L'union fait la force
« Si ton frère a commis un péché, va lui parler seul à seul et montre-lui sa faute. S'il t'écoute, tu auras gagné ton frère. S'il ne t'écoute pas, prends encore avec toi une ou deux personnes afin que toute l'affaire soit réglée sur la parole de deux ou trois témoins. S'il refuse de les écouter, dis-le à la communauté de l'Église ; s'il refuse encore d'écouter l'Église, considère-le comme un païen et un publicain.
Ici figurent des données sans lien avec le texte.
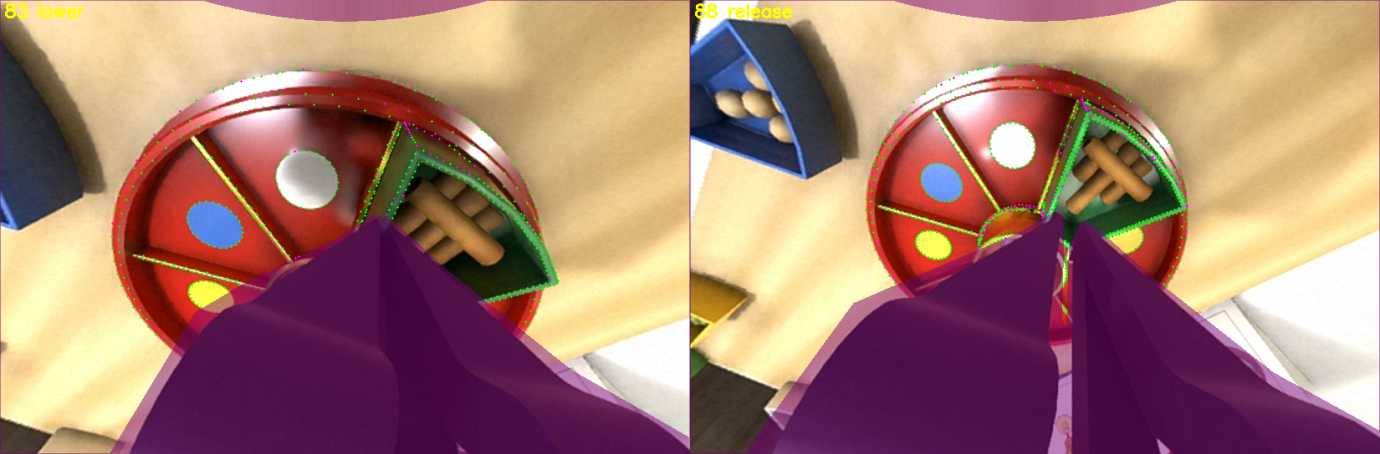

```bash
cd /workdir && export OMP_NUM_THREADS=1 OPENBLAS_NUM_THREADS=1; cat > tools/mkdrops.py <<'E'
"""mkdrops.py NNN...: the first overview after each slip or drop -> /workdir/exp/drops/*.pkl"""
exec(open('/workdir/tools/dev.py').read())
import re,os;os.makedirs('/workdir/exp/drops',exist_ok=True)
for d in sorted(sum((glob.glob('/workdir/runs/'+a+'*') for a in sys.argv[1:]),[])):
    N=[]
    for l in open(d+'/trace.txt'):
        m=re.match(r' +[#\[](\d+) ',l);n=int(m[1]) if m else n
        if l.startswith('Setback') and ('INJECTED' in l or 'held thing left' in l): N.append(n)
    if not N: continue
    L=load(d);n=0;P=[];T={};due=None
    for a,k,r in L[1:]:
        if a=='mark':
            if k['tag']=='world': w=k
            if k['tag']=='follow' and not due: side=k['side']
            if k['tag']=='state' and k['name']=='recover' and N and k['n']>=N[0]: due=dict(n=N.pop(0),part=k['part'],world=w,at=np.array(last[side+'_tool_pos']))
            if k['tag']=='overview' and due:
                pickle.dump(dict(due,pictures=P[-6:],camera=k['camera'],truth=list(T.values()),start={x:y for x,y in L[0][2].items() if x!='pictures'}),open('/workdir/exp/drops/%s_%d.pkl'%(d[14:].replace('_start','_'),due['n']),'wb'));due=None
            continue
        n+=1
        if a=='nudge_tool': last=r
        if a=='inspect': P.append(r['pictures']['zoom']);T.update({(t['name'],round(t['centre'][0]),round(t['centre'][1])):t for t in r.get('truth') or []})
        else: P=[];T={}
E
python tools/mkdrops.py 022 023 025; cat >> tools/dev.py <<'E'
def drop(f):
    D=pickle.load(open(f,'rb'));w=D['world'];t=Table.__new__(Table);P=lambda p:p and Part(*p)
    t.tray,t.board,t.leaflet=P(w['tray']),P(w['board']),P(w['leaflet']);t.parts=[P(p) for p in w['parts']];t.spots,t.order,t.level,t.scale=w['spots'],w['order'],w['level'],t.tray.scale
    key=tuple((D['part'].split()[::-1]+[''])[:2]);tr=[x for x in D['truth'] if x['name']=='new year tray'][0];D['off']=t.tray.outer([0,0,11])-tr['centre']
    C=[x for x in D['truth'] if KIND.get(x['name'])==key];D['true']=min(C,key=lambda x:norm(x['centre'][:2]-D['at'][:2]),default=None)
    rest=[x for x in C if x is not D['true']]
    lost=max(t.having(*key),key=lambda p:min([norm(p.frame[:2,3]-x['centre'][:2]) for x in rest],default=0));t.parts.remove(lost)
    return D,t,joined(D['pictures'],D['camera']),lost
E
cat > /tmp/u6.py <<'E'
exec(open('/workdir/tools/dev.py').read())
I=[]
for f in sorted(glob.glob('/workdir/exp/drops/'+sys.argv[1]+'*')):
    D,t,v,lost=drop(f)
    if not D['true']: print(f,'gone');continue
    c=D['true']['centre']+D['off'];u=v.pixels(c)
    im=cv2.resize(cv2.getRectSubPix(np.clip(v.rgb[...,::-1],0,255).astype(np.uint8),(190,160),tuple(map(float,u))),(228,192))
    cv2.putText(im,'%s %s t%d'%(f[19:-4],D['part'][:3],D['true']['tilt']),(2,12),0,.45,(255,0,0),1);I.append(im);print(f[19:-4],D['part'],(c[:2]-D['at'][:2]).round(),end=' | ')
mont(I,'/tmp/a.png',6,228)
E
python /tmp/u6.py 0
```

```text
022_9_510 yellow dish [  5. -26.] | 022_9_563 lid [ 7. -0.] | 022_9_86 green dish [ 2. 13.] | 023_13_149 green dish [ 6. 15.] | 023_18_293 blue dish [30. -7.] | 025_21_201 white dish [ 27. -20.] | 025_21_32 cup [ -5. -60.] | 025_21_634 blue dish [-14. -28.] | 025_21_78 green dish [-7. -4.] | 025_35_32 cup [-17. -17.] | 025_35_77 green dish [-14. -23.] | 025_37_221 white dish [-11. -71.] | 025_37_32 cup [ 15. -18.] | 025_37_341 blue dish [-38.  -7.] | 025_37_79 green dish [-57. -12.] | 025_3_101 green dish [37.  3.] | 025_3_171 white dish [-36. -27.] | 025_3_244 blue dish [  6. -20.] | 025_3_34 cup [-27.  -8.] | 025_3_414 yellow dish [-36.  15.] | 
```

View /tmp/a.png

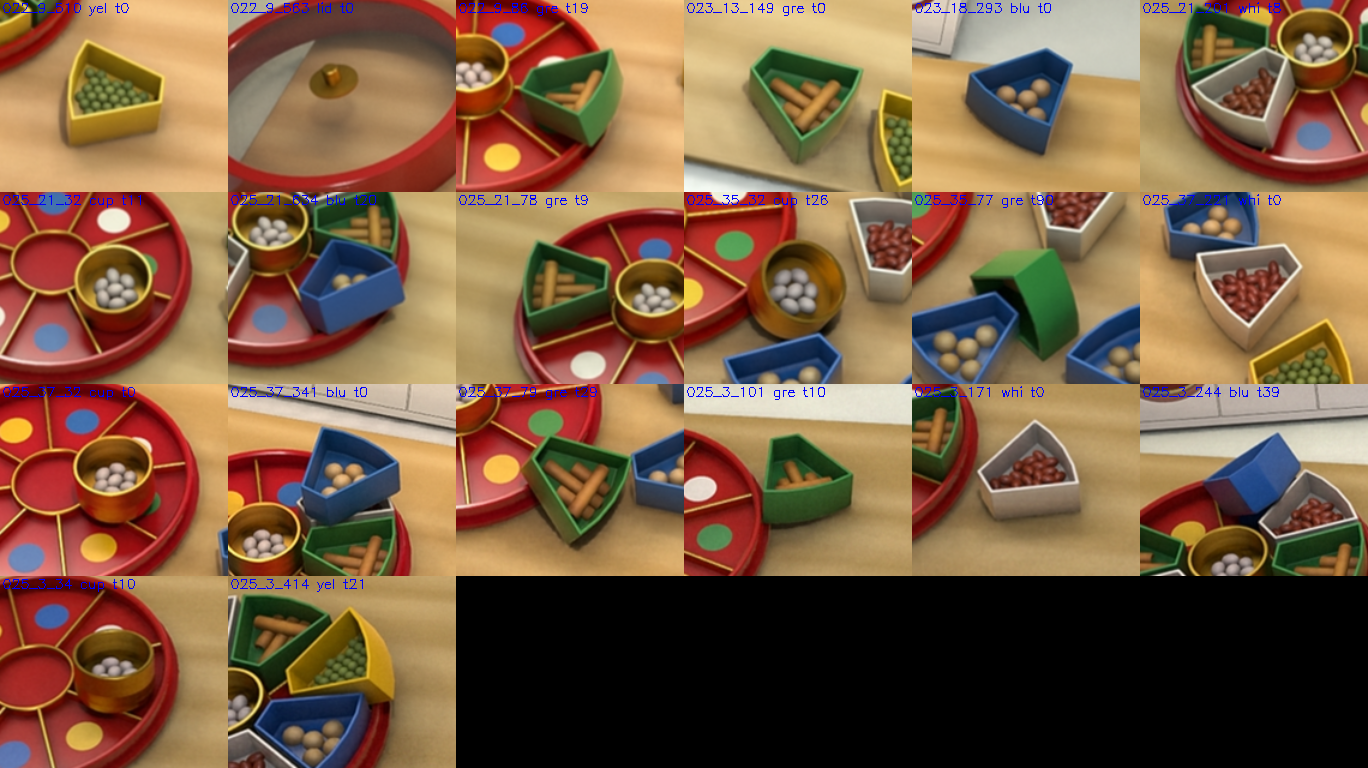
« Amen, je vous le dis : tout ce que vous aurez lié sur la terre sera lié dans le ciel, et tout ce que vous aurez délié sur la terre sera délié dans le ciel. Encore une fois, je vous le dis : si deux d'entre vous sur la terre se mettent d'accord pour demander quelque chose, ils l'obtiendront de mon Père qui est aux cieux. Quand deux ou trois sont réunis en mon nom, je suis là, au milieu d'eux. »
voir aussi : Union sacrée, Modèle communautaire
Certains juifs pensent encore de nos jours que les cinq premiers livres de la bible ont été écrits par Moïse. Pour les évangiles, personne n'a jamais prétendu qu'ils aient été rédigés par Jésus. Mais certains ont tendance à se comporter comme si c'était pourtant le cas, comme si la personnalité des rédacteurs, leur contexte culturel et cultuel, n'avait pas eu d'influence sur leurs écrits. Pour ceux-là, chaque mot devient "parole d'évangile", et qui plus est, la signification à donner à chaque mot, élaborée au cours des siècles, devient aussi "parole d'évangile". Telle n'est pas personnellement mon approche. Pour ma part, je considère que les évangiles, comme tout écrit, comme tout mode d'expression, nous parlent autant de leur auteur que de leur sujet. Les évangiles nous parlent de la compréhension qu'ont eue leurs auteurs de cet homme, né il y a deux millénaires, Jésus.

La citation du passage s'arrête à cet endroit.